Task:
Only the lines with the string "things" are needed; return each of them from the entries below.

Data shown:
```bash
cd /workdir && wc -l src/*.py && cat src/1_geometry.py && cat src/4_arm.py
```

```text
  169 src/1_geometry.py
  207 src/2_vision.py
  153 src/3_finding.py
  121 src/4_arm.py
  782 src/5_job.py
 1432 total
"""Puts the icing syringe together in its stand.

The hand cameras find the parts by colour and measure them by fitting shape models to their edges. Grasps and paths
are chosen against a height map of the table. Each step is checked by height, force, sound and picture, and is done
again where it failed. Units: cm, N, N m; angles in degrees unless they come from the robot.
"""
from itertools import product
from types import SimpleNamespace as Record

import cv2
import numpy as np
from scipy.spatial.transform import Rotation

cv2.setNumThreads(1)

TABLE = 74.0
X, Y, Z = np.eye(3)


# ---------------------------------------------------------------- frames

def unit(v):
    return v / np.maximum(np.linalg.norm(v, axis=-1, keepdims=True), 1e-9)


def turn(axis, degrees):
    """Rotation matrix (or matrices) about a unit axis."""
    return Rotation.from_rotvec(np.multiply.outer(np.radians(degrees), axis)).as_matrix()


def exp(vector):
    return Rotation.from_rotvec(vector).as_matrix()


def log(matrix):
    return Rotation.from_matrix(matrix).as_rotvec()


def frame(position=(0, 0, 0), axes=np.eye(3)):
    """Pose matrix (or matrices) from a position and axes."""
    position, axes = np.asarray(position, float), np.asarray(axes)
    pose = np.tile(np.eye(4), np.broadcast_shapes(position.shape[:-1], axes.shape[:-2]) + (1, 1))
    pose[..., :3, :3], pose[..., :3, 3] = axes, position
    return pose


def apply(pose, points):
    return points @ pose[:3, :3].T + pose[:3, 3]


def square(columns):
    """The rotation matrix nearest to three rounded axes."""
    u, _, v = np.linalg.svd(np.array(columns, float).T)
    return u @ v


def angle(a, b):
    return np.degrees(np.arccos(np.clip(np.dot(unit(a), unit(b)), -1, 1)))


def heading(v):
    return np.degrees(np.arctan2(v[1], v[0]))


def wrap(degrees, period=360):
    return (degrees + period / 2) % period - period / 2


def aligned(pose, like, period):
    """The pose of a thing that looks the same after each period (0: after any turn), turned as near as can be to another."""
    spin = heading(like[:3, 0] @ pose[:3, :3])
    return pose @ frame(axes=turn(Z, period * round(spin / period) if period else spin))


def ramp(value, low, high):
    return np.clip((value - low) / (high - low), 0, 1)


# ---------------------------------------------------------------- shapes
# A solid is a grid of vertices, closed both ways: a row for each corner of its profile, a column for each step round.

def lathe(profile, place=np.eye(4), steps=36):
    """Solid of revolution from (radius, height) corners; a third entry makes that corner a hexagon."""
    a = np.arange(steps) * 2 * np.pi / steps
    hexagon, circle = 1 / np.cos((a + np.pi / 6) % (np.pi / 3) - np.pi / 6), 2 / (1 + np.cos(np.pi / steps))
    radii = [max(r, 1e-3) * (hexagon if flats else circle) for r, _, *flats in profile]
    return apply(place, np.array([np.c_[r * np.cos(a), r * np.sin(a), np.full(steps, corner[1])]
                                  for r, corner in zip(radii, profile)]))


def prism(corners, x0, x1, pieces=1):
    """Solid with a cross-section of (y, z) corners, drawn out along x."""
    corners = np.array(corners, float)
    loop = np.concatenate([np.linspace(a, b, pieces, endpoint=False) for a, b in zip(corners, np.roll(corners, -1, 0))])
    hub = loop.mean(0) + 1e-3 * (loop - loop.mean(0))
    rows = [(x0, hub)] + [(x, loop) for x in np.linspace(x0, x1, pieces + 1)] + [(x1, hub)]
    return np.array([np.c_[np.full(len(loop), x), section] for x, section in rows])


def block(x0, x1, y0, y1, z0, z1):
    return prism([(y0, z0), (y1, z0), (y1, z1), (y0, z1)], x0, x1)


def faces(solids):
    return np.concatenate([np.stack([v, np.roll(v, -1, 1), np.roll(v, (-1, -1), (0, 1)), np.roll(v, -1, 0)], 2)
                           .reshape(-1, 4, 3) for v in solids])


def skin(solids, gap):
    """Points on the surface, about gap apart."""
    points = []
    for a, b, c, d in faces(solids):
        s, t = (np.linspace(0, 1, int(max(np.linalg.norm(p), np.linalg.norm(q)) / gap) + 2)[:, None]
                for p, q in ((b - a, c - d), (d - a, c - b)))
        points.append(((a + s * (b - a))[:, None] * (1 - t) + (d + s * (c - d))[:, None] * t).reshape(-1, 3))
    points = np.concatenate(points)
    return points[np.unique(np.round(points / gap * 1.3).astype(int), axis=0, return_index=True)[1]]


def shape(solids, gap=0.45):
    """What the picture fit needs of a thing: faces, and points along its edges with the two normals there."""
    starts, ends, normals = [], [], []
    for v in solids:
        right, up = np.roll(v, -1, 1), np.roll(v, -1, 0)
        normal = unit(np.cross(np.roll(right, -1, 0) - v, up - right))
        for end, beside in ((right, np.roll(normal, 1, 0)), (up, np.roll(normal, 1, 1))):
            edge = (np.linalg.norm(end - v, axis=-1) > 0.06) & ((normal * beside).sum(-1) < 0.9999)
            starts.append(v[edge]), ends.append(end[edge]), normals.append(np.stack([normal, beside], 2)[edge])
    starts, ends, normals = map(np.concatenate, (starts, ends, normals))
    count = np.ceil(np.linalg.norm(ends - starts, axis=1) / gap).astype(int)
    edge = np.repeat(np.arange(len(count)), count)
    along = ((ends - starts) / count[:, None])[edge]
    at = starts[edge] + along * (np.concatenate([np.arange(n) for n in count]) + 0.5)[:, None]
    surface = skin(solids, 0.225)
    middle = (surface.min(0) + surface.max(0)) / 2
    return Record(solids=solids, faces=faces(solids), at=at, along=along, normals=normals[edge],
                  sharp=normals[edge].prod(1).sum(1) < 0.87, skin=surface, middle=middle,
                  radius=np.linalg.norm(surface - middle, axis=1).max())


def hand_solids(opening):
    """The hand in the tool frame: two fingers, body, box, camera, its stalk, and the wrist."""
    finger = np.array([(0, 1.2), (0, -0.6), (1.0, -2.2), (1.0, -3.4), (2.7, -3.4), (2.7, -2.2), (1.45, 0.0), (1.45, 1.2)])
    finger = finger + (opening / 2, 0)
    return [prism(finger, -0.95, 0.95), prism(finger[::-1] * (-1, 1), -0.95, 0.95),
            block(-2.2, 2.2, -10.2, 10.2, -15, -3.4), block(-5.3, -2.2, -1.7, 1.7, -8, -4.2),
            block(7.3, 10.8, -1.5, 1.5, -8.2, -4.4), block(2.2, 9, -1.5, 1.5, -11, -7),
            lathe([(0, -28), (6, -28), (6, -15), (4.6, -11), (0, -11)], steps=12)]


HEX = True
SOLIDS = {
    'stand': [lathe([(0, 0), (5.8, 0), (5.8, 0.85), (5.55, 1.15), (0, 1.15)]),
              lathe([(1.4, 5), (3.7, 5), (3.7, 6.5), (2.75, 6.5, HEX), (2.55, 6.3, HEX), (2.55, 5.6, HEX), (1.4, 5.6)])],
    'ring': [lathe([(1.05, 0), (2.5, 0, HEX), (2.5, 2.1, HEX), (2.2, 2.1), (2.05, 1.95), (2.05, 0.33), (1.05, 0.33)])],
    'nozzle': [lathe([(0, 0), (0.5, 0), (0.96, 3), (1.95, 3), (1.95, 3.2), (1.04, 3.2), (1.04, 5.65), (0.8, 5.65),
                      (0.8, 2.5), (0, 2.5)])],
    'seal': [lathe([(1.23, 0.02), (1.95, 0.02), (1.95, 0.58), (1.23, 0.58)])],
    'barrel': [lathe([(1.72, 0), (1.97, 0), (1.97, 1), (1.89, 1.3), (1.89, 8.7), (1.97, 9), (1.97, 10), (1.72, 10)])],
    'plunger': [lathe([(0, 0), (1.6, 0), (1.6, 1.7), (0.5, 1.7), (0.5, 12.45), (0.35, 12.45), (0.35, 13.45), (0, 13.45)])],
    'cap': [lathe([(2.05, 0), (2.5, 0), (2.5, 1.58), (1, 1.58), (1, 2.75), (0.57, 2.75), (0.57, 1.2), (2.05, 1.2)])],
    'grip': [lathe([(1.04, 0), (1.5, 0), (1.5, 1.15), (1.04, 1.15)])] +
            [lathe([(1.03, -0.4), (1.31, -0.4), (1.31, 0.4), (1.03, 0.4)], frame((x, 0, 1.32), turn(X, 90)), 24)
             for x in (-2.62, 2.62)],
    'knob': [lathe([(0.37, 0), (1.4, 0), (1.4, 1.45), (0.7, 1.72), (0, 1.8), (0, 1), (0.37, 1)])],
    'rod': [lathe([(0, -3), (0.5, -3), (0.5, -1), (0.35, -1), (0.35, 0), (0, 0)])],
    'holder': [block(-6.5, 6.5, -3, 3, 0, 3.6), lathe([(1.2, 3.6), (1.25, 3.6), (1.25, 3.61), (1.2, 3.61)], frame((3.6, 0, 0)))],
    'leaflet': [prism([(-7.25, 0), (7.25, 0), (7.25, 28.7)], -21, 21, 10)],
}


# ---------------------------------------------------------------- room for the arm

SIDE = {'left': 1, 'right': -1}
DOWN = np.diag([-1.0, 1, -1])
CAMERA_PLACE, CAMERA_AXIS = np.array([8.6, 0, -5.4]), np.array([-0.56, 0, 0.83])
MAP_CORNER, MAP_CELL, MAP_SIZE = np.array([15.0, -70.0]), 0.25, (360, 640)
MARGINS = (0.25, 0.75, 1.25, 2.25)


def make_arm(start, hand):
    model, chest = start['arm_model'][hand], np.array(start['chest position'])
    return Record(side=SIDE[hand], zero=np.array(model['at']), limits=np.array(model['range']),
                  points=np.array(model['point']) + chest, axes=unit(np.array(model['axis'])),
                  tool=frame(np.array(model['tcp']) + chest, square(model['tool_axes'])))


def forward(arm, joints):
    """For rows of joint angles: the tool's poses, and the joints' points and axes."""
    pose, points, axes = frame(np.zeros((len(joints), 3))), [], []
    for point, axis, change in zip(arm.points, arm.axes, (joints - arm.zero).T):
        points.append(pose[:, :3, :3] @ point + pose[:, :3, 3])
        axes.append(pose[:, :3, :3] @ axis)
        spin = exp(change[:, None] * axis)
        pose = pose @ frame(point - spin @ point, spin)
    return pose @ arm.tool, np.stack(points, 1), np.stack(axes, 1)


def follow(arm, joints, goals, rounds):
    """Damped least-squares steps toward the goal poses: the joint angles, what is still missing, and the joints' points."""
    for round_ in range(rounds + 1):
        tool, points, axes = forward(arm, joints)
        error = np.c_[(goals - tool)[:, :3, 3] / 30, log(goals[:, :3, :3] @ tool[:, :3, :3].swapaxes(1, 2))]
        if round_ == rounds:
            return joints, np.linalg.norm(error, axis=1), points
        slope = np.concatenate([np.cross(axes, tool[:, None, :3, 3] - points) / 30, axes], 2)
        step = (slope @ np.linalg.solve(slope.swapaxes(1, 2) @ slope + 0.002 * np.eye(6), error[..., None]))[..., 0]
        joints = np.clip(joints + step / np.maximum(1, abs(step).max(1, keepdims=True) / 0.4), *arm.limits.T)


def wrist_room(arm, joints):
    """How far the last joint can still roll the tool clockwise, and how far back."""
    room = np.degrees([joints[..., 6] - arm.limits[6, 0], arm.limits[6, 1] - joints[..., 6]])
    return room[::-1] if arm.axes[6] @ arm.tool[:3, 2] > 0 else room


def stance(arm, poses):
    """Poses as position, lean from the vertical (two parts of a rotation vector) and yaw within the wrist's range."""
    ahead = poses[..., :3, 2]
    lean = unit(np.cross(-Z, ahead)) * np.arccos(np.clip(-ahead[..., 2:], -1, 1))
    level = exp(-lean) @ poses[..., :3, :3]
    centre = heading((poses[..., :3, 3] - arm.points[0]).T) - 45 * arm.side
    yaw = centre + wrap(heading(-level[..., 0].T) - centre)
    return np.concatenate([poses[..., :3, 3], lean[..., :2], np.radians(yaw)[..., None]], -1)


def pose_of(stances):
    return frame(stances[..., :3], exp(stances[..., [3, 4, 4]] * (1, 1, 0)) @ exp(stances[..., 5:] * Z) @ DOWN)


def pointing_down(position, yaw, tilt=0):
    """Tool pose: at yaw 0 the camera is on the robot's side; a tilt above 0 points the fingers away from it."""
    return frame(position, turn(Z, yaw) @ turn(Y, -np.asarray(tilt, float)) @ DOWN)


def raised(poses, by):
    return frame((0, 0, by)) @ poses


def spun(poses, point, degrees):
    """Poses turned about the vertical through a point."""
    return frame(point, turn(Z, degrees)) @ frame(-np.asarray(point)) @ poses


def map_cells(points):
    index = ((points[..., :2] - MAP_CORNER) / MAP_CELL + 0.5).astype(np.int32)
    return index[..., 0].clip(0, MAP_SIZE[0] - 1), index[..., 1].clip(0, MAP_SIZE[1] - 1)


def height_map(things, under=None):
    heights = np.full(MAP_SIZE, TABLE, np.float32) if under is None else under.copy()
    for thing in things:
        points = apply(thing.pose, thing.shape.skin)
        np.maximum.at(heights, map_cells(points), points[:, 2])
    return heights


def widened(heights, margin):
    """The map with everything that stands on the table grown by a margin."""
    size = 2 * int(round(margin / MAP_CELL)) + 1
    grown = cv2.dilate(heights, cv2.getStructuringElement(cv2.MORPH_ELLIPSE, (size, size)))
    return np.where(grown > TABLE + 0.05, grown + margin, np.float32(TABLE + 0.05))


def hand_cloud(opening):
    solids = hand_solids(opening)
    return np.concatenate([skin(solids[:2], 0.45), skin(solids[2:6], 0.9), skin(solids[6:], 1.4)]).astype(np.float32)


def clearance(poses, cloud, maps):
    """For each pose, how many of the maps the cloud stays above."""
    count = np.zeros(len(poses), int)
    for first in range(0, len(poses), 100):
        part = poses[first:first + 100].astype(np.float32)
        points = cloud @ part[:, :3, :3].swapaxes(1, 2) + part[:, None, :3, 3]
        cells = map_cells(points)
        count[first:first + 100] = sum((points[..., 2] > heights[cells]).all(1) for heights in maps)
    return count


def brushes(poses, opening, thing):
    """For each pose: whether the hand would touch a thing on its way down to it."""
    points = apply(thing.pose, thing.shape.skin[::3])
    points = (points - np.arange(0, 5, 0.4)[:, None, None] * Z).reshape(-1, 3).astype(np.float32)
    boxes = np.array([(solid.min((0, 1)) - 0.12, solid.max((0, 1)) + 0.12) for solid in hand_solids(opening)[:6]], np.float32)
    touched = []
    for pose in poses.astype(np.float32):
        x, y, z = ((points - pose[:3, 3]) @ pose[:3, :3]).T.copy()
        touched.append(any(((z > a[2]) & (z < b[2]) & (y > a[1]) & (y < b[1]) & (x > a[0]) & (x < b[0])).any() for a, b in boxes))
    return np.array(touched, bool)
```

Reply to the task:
def height_map(things, under=None):
    for thing in things:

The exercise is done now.